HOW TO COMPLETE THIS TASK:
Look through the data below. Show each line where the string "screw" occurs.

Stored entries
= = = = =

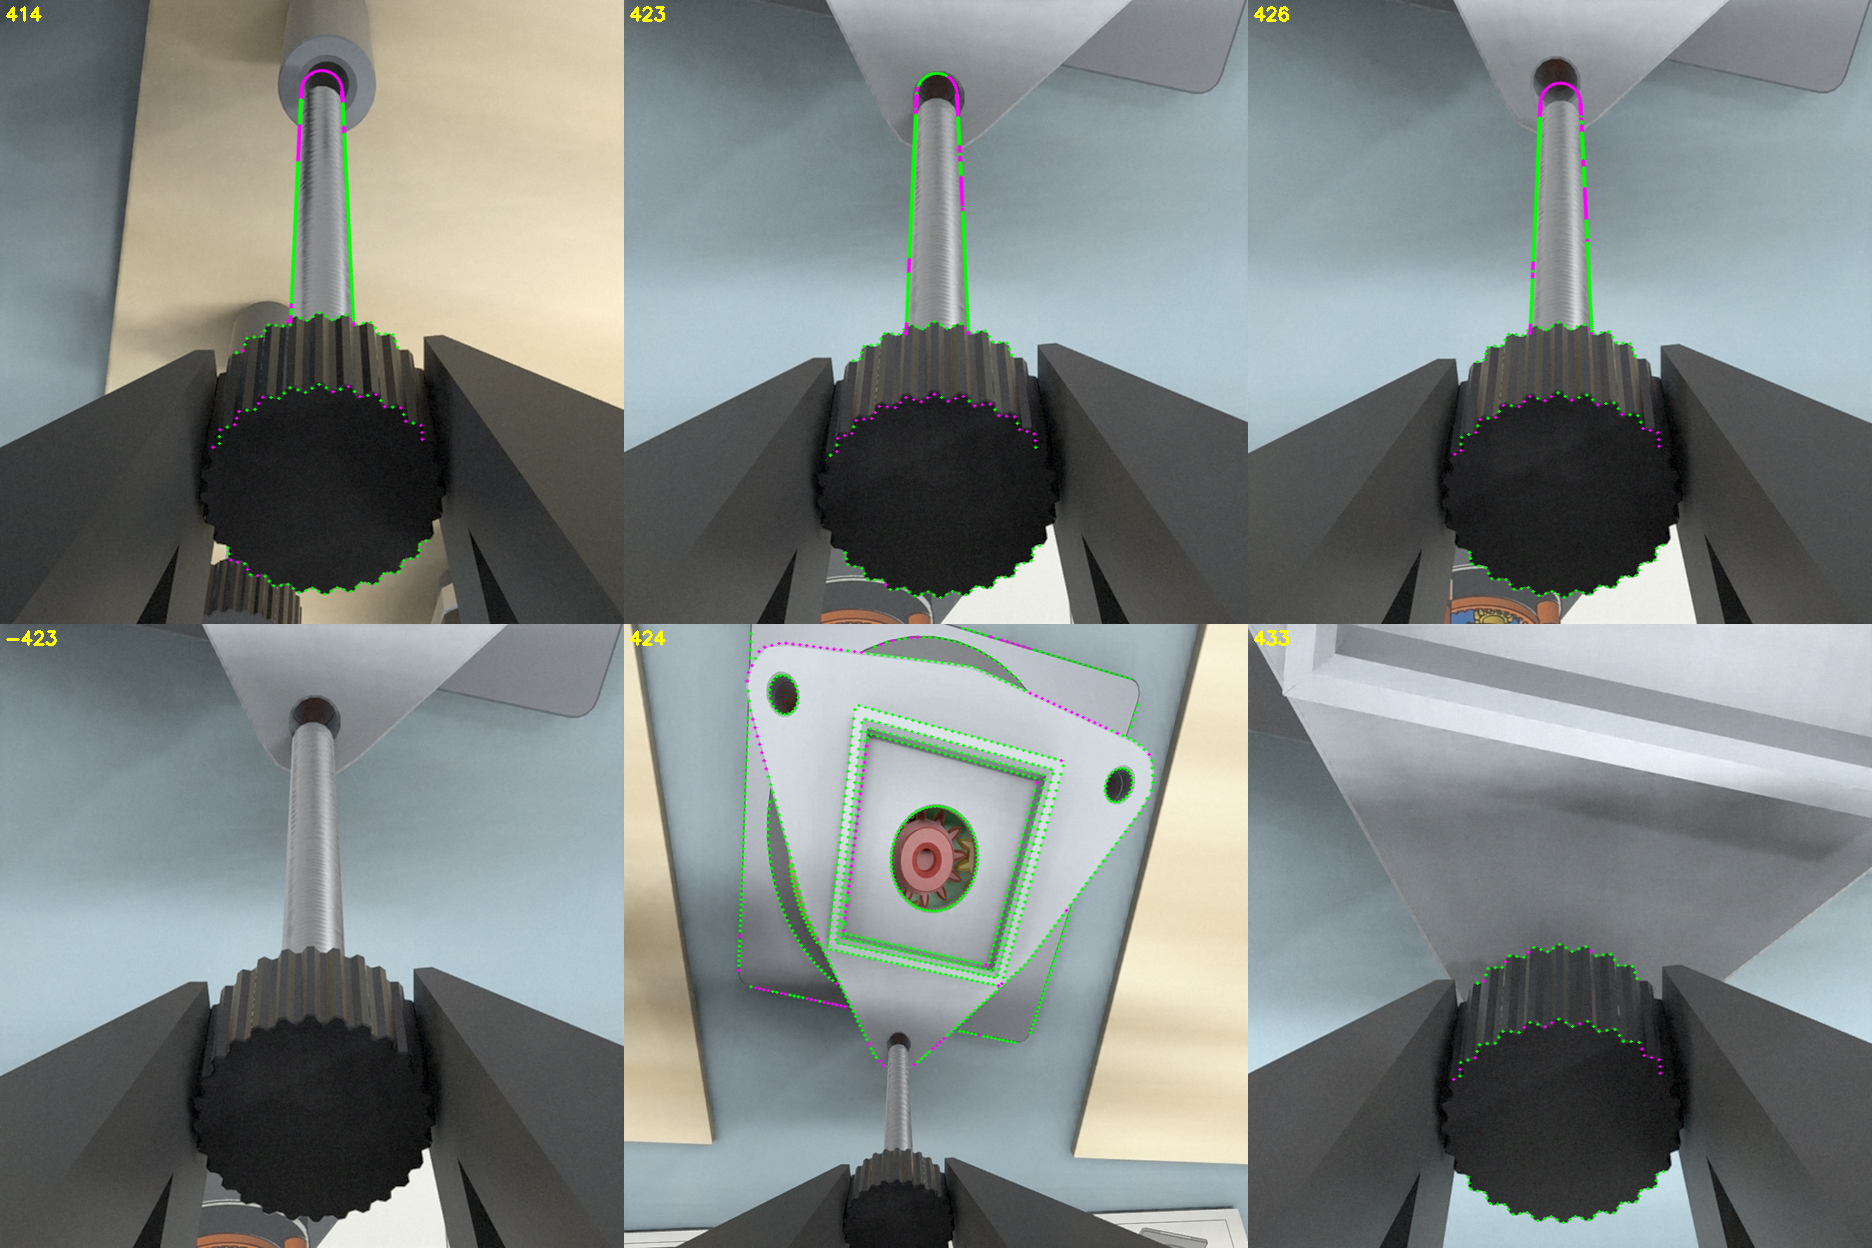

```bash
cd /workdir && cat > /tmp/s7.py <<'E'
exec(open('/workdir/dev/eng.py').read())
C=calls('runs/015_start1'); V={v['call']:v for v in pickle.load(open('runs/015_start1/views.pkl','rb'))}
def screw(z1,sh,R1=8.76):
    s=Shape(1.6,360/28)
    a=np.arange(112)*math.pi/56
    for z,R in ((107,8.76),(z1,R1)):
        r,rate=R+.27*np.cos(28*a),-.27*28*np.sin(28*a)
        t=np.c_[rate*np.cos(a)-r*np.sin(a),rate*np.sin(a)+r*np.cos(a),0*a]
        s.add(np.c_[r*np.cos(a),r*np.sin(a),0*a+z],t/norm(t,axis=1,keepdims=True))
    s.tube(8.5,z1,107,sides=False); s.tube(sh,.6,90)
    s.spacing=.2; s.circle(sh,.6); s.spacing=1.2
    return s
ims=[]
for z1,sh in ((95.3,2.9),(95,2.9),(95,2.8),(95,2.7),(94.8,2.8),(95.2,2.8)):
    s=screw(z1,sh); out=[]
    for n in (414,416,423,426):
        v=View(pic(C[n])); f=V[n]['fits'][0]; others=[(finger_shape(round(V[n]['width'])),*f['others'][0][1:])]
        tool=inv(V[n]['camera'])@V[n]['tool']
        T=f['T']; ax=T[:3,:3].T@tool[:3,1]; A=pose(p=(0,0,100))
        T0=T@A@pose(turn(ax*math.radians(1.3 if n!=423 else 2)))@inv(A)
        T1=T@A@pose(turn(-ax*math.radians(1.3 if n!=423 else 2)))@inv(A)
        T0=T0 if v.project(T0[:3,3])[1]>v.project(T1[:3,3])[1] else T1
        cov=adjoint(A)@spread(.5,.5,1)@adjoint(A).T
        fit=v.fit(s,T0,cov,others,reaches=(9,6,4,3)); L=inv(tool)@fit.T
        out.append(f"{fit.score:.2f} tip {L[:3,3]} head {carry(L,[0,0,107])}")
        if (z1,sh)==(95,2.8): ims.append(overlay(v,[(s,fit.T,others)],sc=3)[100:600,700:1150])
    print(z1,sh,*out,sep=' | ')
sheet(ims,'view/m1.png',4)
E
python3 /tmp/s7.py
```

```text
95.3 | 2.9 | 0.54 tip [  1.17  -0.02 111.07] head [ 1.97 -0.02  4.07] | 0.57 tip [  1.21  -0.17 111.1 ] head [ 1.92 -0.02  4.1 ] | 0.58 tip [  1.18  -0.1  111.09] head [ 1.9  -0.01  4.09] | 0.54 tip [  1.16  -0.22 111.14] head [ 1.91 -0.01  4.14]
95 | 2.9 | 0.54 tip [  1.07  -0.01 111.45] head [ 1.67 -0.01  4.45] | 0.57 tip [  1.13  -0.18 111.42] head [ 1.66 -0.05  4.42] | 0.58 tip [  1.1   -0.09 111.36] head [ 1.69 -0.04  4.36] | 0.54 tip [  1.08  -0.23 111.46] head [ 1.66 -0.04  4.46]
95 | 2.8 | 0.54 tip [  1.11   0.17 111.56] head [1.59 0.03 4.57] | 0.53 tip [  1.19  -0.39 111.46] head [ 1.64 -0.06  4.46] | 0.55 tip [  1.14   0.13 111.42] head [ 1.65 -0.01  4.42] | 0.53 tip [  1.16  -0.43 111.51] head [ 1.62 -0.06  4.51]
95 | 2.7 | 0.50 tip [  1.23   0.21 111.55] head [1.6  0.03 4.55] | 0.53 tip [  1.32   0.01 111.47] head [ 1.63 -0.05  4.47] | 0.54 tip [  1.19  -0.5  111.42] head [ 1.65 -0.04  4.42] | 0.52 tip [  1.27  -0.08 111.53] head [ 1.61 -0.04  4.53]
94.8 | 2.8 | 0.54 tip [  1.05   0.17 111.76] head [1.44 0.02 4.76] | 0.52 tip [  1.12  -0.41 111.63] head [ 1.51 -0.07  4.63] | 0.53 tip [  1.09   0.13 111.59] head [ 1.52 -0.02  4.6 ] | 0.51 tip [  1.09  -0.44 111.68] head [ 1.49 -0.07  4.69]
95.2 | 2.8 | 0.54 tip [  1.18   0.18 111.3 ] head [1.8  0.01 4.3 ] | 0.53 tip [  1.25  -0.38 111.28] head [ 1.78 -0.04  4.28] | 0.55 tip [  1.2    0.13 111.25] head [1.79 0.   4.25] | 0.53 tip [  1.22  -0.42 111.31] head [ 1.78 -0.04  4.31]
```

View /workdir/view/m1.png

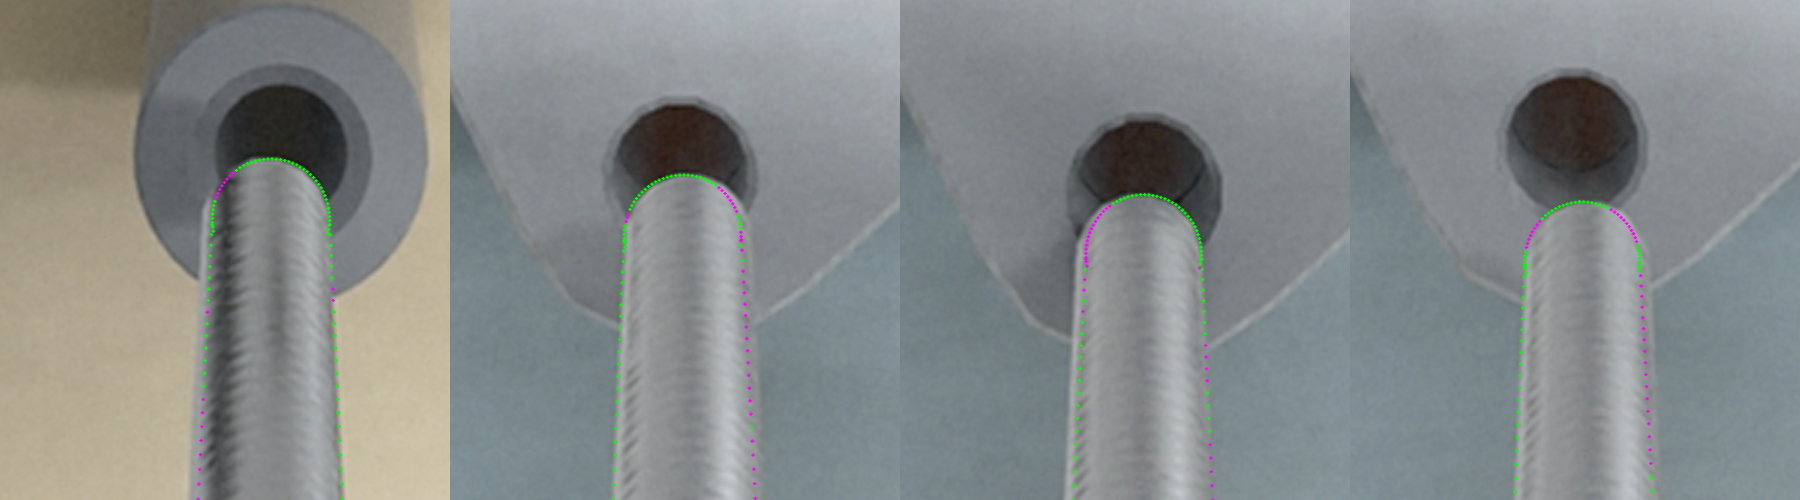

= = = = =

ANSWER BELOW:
def screw(z1,sh,R1=8.76):
    s=screw(z1,sh); out=[]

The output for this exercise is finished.